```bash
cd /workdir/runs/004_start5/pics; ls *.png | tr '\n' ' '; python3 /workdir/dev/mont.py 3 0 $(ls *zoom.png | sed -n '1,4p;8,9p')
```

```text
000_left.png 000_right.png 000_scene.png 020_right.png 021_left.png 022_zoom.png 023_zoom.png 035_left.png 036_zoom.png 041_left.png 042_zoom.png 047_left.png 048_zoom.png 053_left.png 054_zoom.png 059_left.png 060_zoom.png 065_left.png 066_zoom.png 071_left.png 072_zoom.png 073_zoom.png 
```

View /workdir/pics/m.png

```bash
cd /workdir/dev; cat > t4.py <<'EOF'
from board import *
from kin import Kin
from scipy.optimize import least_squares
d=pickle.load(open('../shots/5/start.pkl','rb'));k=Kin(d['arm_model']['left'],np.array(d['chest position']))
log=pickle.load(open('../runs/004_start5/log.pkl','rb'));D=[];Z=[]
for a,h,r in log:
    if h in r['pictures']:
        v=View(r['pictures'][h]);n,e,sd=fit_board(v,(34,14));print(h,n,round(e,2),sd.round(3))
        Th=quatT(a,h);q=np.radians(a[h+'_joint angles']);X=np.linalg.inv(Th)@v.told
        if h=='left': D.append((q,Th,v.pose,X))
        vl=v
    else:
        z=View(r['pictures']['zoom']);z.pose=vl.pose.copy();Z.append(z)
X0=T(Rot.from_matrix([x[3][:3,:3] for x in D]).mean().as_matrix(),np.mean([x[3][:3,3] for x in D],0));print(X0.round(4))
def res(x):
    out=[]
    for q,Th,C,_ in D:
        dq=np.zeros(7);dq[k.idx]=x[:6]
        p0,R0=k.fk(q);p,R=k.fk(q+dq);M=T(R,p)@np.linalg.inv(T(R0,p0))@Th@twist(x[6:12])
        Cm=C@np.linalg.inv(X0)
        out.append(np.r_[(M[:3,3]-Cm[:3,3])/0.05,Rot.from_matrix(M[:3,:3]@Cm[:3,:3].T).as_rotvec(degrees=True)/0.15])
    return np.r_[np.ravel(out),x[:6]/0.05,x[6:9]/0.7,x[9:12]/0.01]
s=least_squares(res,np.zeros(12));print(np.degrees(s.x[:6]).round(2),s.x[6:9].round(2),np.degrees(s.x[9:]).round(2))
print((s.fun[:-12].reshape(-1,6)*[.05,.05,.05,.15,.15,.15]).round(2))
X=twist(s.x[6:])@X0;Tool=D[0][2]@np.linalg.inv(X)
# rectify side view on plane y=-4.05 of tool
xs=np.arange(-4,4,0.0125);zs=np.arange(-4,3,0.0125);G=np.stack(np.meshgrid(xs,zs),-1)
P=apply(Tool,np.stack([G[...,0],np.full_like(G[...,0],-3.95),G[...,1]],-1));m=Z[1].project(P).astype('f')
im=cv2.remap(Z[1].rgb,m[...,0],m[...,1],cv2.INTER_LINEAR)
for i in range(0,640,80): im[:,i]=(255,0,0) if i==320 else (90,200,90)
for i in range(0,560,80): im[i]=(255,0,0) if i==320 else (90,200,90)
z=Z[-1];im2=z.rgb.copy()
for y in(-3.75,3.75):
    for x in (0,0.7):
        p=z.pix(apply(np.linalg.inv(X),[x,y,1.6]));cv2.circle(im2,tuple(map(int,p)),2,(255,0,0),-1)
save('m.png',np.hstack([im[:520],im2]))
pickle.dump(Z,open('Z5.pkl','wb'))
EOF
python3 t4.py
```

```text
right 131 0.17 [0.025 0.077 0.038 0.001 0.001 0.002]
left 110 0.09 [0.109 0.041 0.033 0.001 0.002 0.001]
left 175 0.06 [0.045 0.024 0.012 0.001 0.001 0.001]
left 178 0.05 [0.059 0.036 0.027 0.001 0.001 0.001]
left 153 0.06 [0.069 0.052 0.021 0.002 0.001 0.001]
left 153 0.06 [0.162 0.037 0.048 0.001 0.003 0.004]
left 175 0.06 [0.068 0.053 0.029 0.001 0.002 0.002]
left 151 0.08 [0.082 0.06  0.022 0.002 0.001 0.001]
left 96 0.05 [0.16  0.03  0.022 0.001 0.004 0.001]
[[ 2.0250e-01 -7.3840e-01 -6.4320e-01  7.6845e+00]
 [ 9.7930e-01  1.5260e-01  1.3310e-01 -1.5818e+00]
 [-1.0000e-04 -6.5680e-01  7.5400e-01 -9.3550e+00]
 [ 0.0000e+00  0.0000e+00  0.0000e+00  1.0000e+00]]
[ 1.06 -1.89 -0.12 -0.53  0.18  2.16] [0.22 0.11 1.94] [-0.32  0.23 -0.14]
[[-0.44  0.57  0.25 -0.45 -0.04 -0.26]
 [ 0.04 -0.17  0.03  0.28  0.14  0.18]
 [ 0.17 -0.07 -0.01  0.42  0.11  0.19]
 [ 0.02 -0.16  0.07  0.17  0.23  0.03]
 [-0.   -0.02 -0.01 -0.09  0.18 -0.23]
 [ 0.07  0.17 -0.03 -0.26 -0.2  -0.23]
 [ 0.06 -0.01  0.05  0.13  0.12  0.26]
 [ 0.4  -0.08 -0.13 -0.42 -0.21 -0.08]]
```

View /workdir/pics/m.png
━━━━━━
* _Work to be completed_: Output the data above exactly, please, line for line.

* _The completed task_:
```bash
cd /workdir/runs/004_start5/pics; ls *.png | tr '\n' ' '; python3 /workdir/dev/mont.py 3 0 $(ls *zoom.png | sed -n '1,4p;8,9p')
```

```text
000_left.png 000_right.png 000_scene.png 020_right.png 021_left.png 022_zoom.png 023_zoom.png 035_left.png 036_zoom.png 041_left.png 042_zoom.png 047_left.png 048_zoom.png 053_left.png 054_zoom.png 059_left.png 060_zoom.png 065_left.png 066_zoom.png 071_left.png 072_zoom.png 073_zoom.png 
```

View /workdir/pics/m.png

```bash
cd /workdir/dev; cat > t4.py <<'EOF'
from board import *
from kin import Kin
from scipy.optimize import least_squares
d=pickle.load(open('../shots/5/start.pkl','rb'));k=Kin(d['arm_model']['left'],np.array(d['chest position']))
log=pickle.load(open('../runs/004_start5/log.pkl','rb'));D=[];Z=[]
for a,h,r in log:
    if h in r['pictures']:
        v=View(r['pictures'][h]);n,e,sd=fit_board(v,(34,14));print(h,n,round(e,2),sd.round(3))
        Th=quatT(a,h);q=np.radians(a[h+'_joint angles']);X=np.linalg.inv(Th)@v.told
        if h=='left': D.append((q,Th,v.pose,X))
        vl=v
    else:
        z=View(r['pictures']['zoom']);z.pose=vl.pose.copy();Z.append(z)
X0=T(Rot.from_matrix([x[3][:3,:3] for x in D]).mean().as_matrix(),np.mean([x[3][:3,3] for x in D],0));print(X0.round(4))
def res(x):
    out=[]
    for q,Th,C,_ in D:
        dq=np.zeros(7);dq[k.idx]=x[:6]
        p0,R0=k.fk(q);p,R=k.fk(q+dq);M=T(R,p)@np.linalg.inv(T(R0,p0))@Th@twist(x[6:12])
        Cm=C@np.linalg.inv(X0)
        out.append(np.r_[(M[:3,3]-Cm[:3,3])/0.05,Rot.from_matrix(M[:3,:3]@Cm[:3,:3].T).as_rotvec(degrees=True)/0.15])
    return np.r_[np.ravel(out),x[:6]/0.05,x[6:9]/0.7,x[9:12]/0.01]
s=least_squares(res,np.zeros(12));print(np.degrees(s.x[:6]).round(2),s.x[6:9].round(2),np.degrees(s.x[9:]).round(2))
print((s.fun[:-12].reshape(-1,6)*[.05,.05,.05,.15,.15,.15]).round(2))
X=twist(s.x[6:])@X0;Tool=D[0][2]@np.linalg.inv(X)
# rectify side view on plane y=-4.05 of tool
xs=np.arange(-4,4,0.0125);zs=np.arange(-4,3,0.0125);G=np.stack(np.meshgrid(xs,zs),-1)
P=apply(Tool,np.stack([G[...,0],np.full_like(G[...,0],-3.95),G[...,1]],-1));m=Z[1].project(P).astype('f')
im=cv2.remap(Z[1].rgb,m[...,0],m[...,1],cv2.INTER_LINEAR)
for i in range(0,640,80): im[:,i]=(255,0,0) if i==320 else (90,200,90)
for i in range(0,560,80): im[i]=(255,0,0) if i==320 else (90,200,90)
z=Z[-1];im2=z.rgb.copy()
for y in(-3.75,3.75):
    for x in (0,0.7):
        p=z.pix(apply(np.linalg.inv(X),[x,y,1.6]));cv2.circle(im2,tuple(map(int,p)),2,(255,0,0),-1)
save('m.png',np.hstack([im[:520],im2]))
pickle.dump(Z,open('Z5.pkl','wb'))
EOF
python3 t4.py
```

```text
right 131 0.17 [0.025 0.077 0.038 0.001 0.001 0.002]
left 110 0.09 [0.109 0.041 0.033 0.001 0.002 0.001]
left 175 0.06 [0.045 0.024 0.012 0.001 0.001 0.001]
left 178 0.05 [0.059 0.036 0.027 0.001 0.001 0.001]
left 153 0.06 [0.069 0.052 0.021 0.002 0.001 0.001]
left 153 0.06 [0.162 0.037 0.048 0.001 0.003 0.004]
left 175 0.06 [0.068 0.053 0.029 0.001 0.002 0.002]
left 151 0.08 [0.082 0.06  0.022 0.002 0.001 0.001]
left 96 0.05 [0.16  0.03  0.022 0.001 0.004 0.001]
[[ 2.0250e-01 -7.3840e-01 -6.4320e-01  7.6845e+00]
 [ 9.7930e-01  1.5260e-01  1.3310e-01 -1.5818e+00]
 [-1.0000e-04 -6.5680e-01  7.5400e-01 -9.3550e+00]
 [ 0.0000e+00  0.0000e+00  0.0000e+00  1.0000e+00]]
[ 1.06 -1.89 -0.12 -0.53  0.18  2.16] [0.22 0.11 1.94] [-0.32  0.23 -0.14]
[[-0.44  0.57  0.25 -0.45 -0.04 -0.26]
 [ 0.04 -0.17  0.03  0.28  0.14  0.18]
 [ 0.17 -0.07 -0.01  0.42  0.11  0.19]
 [ 0.02 -0.16  0.07  0.17  0.23  0.03]
 [-0.   -0.02 -0.01 -0.09  0.18 -0.23]
 [ 0.07  0.17 -0.03 -0.26 -0.2  -0.23]
 [ 0.06 -0.01  0.05  0.13  0.12  0.26]
 [ 0.4  -0.08 -0.13 -0.42 -0.21 -0.08]]
```

View /workdir/pics/m.png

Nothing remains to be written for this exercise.